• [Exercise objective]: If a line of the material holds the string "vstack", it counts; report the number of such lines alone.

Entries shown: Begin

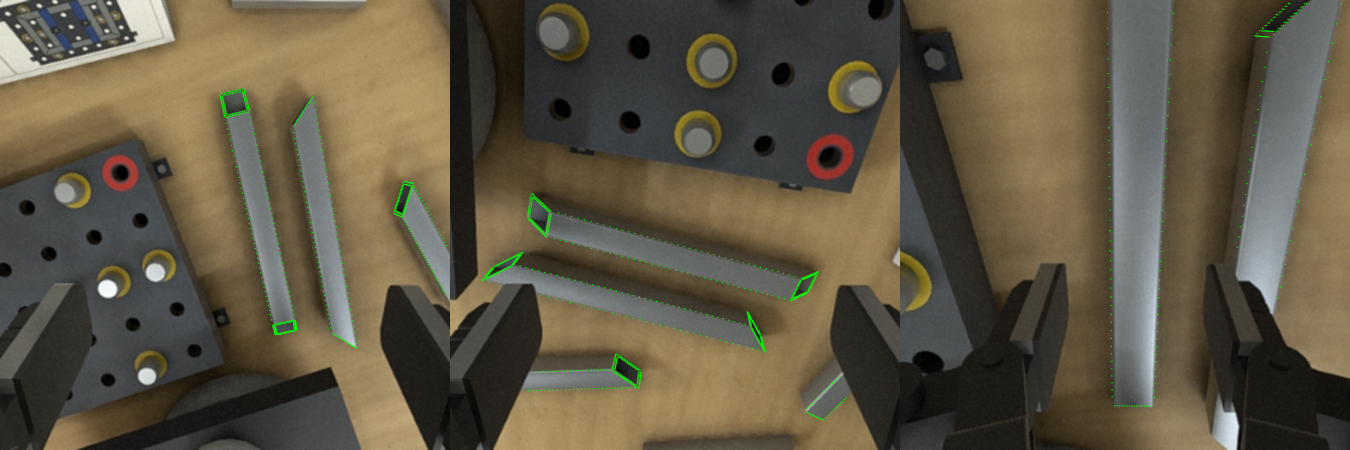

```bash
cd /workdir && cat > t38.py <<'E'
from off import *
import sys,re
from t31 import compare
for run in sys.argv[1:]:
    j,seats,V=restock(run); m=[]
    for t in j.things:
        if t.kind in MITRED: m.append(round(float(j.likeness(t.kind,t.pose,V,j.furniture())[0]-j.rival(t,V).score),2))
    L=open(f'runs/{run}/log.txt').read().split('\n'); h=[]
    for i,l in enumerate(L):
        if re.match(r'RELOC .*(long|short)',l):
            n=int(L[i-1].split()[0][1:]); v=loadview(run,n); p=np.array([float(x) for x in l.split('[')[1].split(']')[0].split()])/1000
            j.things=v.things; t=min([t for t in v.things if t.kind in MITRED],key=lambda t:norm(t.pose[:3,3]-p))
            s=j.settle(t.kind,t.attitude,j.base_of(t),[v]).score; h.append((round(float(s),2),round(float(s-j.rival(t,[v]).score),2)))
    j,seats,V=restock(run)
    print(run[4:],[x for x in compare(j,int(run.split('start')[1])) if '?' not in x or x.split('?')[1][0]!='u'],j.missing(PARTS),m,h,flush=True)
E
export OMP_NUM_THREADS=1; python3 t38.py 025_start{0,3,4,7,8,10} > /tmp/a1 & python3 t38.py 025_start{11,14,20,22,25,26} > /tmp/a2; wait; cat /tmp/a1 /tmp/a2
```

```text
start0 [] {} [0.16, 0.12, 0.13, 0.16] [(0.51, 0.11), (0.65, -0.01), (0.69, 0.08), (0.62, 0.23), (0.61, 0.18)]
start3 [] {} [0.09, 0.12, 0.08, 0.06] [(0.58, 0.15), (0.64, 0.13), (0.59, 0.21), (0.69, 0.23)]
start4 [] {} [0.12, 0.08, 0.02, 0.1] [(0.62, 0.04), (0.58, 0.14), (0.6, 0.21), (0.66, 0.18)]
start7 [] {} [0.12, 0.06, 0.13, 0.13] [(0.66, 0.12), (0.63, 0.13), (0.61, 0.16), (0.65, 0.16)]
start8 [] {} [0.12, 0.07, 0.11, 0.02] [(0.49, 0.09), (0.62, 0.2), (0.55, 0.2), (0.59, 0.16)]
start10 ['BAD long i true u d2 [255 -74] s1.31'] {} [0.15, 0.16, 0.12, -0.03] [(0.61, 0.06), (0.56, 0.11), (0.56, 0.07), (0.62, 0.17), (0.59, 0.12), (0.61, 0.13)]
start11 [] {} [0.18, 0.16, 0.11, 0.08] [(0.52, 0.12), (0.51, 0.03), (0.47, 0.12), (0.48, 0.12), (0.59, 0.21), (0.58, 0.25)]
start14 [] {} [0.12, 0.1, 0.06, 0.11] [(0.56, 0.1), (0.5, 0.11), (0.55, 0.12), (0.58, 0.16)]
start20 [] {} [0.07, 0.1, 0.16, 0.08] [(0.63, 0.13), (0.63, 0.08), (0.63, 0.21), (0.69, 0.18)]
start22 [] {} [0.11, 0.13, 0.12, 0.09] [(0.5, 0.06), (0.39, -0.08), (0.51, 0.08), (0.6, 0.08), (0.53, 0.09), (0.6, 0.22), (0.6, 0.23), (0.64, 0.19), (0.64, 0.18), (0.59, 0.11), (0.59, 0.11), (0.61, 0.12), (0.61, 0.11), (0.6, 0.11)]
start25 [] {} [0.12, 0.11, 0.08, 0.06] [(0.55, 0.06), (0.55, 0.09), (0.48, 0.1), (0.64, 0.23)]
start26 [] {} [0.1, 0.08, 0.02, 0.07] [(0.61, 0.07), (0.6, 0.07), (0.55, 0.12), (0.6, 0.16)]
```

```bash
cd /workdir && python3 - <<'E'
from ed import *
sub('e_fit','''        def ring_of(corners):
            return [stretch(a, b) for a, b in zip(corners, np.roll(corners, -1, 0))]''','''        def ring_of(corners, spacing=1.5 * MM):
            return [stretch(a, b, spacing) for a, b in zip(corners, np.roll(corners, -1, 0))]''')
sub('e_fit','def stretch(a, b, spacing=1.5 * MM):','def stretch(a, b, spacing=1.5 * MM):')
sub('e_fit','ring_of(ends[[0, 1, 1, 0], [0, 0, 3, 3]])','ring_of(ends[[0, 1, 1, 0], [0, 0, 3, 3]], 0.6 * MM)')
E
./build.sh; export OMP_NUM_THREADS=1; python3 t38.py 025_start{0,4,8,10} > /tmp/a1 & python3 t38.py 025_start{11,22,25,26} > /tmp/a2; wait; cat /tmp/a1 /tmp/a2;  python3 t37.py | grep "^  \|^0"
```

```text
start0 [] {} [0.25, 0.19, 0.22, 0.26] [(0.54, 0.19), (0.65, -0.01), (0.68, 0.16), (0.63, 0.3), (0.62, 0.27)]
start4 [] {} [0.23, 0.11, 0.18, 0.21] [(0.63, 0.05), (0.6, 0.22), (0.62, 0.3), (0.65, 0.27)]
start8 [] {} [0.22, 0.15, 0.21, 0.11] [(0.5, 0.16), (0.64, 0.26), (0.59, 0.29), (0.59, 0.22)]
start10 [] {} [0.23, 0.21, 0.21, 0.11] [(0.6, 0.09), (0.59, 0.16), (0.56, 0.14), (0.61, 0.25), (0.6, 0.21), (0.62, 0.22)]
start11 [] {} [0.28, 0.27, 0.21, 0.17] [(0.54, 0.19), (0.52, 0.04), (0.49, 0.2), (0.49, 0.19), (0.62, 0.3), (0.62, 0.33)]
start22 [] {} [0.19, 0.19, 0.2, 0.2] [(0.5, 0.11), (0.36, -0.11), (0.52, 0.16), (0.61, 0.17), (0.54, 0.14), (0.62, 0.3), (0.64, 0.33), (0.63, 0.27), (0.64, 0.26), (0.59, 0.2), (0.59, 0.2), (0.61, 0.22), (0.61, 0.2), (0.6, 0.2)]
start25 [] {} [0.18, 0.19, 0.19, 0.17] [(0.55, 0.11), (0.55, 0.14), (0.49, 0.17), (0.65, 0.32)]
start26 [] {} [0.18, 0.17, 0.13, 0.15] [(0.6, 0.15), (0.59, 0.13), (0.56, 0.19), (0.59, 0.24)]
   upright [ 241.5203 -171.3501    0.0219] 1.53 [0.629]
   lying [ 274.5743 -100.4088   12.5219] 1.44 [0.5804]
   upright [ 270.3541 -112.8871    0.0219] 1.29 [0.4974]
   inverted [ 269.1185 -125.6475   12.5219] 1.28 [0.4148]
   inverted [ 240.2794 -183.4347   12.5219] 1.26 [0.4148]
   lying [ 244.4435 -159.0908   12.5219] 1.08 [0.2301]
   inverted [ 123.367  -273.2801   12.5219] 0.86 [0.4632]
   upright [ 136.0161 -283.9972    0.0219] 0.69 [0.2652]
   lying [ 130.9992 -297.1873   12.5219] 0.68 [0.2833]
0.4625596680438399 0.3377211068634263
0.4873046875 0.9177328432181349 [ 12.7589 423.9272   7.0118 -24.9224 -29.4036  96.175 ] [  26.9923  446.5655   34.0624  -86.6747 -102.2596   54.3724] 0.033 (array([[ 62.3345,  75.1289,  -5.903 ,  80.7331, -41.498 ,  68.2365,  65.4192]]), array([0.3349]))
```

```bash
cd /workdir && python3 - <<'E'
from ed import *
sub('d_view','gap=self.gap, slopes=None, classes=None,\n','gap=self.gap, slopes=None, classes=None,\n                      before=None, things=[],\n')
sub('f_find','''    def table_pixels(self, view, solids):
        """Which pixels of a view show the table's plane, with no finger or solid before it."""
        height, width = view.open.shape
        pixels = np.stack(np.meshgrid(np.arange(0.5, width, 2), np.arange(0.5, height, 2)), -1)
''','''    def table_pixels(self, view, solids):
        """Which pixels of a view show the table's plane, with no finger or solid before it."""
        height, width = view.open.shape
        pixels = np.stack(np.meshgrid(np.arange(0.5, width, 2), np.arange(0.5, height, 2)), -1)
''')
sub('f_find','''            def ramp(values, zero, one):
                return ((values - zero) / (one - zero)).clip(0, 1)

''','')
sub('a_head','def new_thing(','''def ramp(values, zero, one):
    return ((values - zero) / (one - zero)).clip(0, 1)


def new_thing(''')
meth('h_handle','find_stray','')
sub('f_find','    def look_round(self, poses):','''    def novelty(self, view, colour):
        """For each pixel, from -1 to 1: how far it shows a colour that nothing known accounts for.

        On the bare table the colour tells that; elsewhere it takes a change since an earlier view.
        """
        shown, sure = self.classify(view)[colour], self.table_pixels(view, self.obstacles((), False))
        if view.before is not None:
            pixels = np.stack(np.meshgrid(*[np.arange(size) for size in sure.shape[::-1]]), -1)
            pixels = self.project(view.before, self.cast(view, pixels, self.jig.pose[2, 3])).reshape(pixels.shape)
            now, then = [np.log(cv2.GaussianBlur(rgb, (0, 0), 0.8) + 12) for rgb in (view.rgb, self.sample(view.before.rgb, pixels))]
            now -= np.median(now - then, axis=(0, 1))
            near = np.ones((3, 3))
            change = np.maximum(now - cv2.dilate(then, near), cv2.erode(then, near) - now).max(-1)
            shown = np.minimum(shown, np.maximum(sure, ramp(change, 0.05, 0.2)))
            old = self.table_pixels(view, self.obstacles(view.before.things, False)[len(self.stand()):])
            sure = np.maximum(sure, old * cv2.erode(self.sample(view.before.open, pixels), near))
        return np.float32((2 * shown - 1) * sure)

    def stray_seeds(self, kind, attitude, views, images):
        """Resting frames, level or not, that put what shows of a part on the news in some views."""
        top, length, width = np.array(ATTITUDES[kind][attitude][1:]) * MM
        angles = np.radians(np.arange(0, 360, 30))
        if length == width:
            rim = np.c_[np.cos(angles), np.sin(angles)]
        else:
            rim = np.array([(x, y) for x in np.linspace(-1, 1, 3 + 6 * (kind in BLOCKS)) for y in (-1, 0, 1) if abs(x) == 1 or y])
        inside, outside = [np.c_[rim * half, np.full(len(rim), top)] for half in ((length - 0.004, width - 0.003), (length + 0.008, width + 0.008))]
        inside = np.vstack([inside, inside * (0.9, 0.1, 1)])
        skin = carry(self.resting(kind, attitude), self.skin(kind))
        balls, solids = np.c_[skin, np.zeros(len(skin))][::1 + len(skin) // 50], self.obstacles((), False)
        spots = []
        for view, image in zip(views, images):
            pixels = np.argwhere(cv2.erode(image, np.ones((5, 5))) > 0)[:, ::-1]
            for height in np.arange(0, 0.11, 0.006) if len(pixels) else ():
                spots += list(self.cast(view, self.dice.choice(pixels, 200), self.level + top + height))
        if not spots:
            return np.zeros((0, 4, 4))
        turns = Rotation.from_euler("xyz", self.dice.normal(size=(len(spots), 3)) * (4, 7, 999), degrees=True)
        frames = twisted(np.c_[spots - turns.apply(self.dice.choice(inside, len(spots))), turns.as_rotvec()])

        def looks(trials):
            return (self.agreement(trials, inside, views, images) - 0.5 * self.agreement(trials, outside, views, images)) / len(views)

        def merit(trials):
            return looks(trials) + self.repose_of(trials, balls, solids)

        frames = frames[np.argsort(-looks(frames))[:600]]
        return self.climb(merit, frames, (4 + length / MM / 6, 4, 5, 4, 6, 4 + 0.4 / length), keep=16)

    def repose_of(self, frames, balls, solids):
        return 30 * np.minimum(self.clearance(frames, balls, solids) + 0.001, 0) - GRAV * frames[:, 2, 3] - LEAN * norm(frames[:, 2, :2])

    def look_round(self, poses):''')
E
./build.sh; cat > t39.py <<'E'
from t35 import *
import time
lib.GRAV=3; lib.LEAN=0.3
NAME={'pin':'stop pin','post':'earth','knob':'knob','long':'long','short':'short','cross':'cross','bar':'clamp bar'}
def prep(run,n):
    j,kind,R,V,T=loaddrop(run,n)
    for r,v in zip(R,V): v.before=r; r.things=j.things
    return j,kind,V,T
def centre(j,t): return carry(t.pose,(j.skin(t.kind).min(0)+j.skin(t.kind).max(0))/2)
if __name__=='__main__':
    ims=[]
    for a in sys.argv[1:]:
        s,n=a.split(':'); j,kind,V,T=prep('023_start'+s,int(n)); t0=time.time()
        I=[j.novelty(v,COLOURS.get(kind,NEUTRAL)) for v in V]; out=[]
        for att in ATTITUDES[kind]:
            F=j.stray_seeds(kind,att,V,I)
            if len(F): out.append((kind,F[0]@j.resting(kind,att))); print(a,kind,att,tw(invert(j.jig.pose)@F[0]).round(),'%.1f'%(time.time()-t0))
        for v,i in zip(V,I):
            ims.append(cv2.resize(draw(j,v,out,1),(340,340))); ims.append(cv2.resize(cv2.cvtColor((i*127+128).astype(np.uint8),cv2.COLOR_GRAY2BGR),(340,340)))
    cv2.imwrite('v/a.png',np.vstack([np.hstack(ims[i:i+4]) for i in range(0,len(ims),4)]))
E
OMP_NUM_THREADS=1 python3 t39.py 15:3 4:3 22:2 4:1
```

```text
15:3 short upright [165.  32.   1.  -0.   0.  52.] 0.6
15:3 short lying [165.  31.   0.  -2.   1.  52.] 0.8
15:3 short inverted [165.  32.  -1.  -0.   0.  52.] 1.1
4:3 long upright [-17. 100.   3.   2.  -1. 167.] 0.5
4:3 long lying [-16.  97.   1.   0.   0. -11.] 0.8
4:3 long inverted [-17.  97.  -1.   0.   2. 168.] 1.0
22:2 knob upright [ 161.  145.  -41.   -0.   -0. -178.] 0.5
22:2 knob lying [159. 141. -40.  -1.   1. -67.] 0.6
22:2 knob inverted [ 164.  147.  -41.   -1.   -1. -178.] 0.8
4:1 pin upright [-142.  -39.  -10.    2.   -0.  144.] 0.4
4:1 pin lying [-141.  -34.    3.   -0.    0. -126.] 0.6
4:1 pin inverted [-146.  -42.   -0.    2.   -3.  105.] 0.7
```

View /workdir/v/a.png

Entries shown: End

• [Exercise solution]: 2